FRANKFURT (MNI) – European Central Bank Governing Council members
continued to offer assurances that they were not overly alarmed about
inflation prospects yet, after the ECB spooked markets last week by
ratcheting up of the anti-inflation rhetoric.
Nevertheless, comments by Executive Board members Juergen Stark and
Lorenzo Bini Smaghi suggest that at least in the Eurotower concerns over
inflation and ultra-low interest rates are serious.
Athanasios Orphanides, the Cyprus central bank governor, said the
ECB’s change in the introductory statement at the last monthly press
conference was not “overly hawkish.” In an interview with Bloomberg,
Orphanides suggested that markets had overreacted to the new language.
ECB President Jean-Claude Trichet, reading the statement, warned
that while inflation risks are still broadly balanced they “could move
to the upside.”
“I think the statements of President Trichet at the last press
conference have been perhaps interpreted in a rather one-sided way,”
fellow Council member Ewald Nowotny said, seconding Orphanides. He
stressed that the Council does “not see a need for an interest rate
change in the foreseeable future.”
Orphanides and Finland’s Erkki Liikanen once again pointed out that
recent price pressures were primarily driven by commodity price
increases and that “measures of the underlying inflation rate remain
rather low.”
While headline inflation in the Eurozone hit 2.2% in December,
exceeding the ECB’s price stability target of close to but below 2%, the
core rate remained at a much more moderate 1.1%.
Bini Smaghi, however, warned Wednesday against finding too much
comfort in benign core inflation data. “Core inflation can provide
policymakers with a downwardly-biased assessment of overall price
pressures and — mistakenly — suggest a pro-cyclical policy course,” he
said.
Bini Smaghi also said that loose monetary policy in the developed
world is exporting inflation to emerging economies while “accumulation
of foreign reserves by emerging market economies leads to downward
pressure on long-term interest rates in global economies.”
“This, in turn, intensifies the trends in asset and commodity
prices, thus potentially leading to further imbalances and global
inflation,” he continued. “When setting their policies, monetary
policy-makers in industrialized countries should take this dimension
into account.”
Juergen Stark warned that in emerging economies, commodity price
driven “inflation is a problem to be taken seriously.” The ECB is “very
watchful what happens on these [commodity] markets and we will do
everything to guarantee price stability” in the euro area, Stark said.
“The balance of risks [of inflation] can change very quickly, so we
must stay very vigilant,” he cautioned. He also reiterated previous
warnings that “too-low interest rates for too long” could lead to false
incentives for markets.
This should be particularly true for Eurozone core economies where
the ongoing recovery is making current interest rates increasingly
accommodative.
In Germany, the Ifo business climate indicator hit an all time high
in January as expectations improved for the fourth consecutive month.
Earlier this week, the German government raised its GDP growth forecast
for this year to +2.3% from +1.8%.
Industry morale in France improved to a 34-month high in January,
bolstered by a sharp rise in recent output and a promising pick-up in
demand, while confidence in the services sector reached a 33-month high,
the national statistics institute Insee said Friday.
However, in the less robust peripheral economies, any tightening of
monetary policy may yet hamper the recovery and could risk intensifying
the sovereign debt crisis. Inflation dangers would thus have to become
more immediate to trigger any policy change by the ECB.
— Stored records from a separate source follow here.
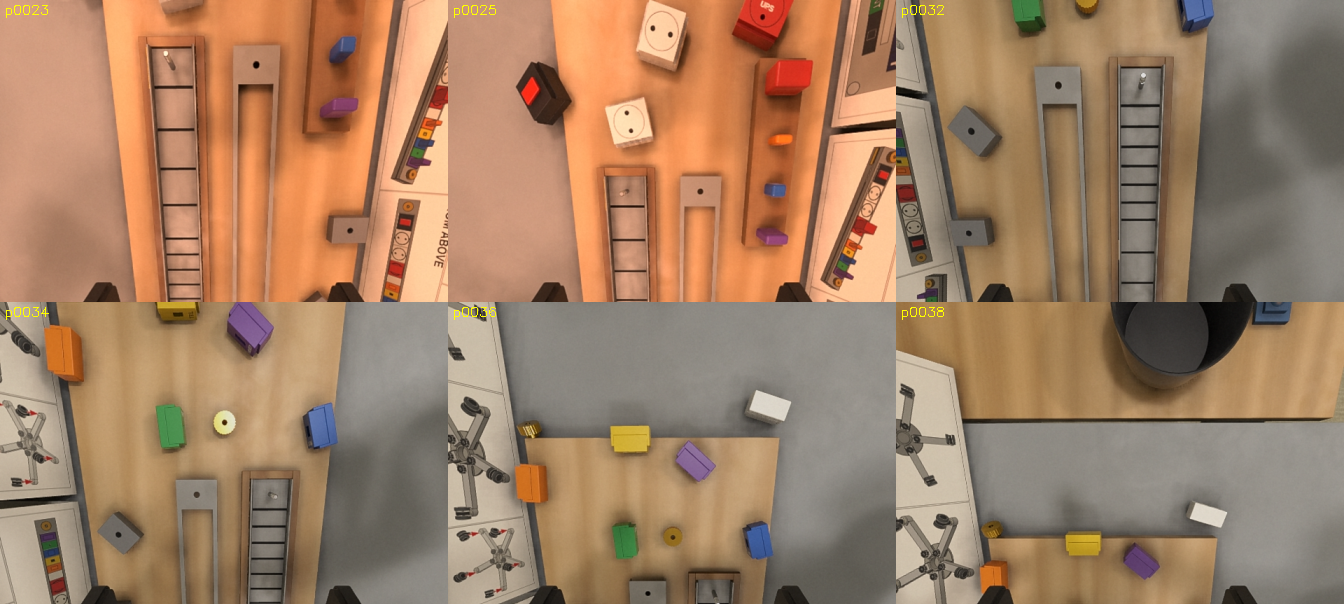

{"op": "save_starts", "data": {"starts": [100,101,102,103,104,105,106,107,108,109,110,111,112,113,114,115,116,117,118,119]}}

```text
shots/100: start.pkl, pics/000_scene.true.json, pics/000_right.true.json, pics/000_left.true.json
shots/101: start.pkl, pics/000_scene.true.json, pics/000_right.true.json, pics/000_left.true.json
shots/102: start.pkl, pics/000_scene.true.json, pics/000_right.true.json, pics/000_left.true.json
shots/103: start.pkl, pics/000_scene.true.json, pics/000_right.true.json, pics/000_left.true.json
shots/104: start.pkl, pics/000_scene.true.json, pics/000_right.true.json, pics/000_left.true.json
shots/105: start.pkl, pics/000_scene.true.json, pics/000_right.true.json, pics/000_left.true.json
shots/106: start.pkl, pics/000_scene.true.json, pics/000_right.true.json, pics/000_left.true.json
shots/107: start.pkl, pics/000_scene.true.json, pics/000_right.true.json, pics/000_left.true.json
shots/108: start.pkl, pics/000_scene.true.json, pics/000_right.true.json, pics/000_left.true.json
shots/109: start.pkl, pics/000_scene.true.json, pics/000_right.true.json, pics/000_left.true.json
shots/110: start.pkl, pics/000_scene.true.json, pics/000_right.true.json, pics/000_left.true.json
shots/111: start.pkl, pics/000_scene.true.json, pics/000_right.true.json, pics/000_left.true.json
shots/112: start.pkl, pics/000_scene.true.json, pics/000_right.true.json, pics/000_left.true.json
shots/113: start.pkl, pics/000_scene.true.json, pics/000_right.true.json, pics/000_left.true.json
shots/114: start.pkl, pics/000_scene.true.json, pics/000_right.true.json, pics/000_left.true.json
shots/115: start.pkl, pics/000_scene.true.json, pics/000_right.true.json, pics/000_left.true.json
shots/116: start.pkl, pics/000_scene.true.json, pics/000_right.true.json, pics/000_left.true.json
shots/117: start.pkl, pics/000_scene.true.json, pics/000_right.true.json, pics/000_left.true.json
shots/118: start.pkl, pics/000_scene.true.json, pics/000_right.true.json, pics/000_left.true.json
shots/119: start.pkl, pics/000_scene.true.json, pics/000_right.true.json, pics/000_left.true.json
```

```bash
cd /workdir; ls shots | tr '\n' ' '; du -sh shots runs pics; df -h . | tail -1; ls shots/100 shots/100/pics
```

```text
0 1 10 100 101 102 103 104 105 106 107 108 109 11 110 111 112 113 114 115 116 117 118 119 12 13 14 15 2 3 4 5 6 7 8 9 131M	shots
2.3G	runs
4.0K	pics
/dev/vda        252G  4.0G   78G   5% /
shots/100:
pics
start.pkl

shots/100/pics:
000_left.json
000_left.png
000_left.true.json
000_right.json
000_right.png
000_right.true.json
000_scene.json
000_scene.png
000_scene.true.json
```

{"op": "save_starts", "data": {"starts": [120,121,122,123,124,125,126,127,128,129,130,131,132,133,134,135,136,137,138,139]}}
Nevertheless, markets should take inflation concerns in the
Eurotower serious. The introductory statement may not have been “overly
hawkish”, but as interest rates remain low and the recovery continues,
it seems the risk assessment can only move in that direction.
In the meantime, Eurozone policymakers appear to have made some
progress in finding a replacement for outgoing European Central Bank
Executive Board member Gertrude Tumpel-Gugerell when she departs in May.
Tumpel-Gugerell will be replaced either by Slovakia’s Elena
Kohutikova or Belgium’s Peter Praet, Eurogroup head Jean-Claude Juncker
told Market News. “It is only between these two candidates,” he said.
The Slovakian candidate might face some political headwinds, since
she hails from the lone Eurozone member state unwilling to participate
in the rescue for fiscally-stricken Greece last year. On the other hand,
replacing Tumpel-Gugerell with Praet may be seen as politically
difficult since it would leave the Council without a female member.
Talks about a successor for President Trichet in October have also
heated up again. Citing “high-ranking” policy makers from Germany and
France, Germany’s Die Zeit reported that prospects for Bank of Italy
Governor Mario Draghi are dwindling. France could be persuaded to back
Bundesbank President Axel Weber for the job if it is able to appoint the
ECB’s next chief economist in return, the newspaper said.
However, French daily Liberation reported on Wednesday that
France’s President Nicolas Sarkozy remained steadfastly opposed to Weber
and was seeking an alternative candidate acceptable to Germany.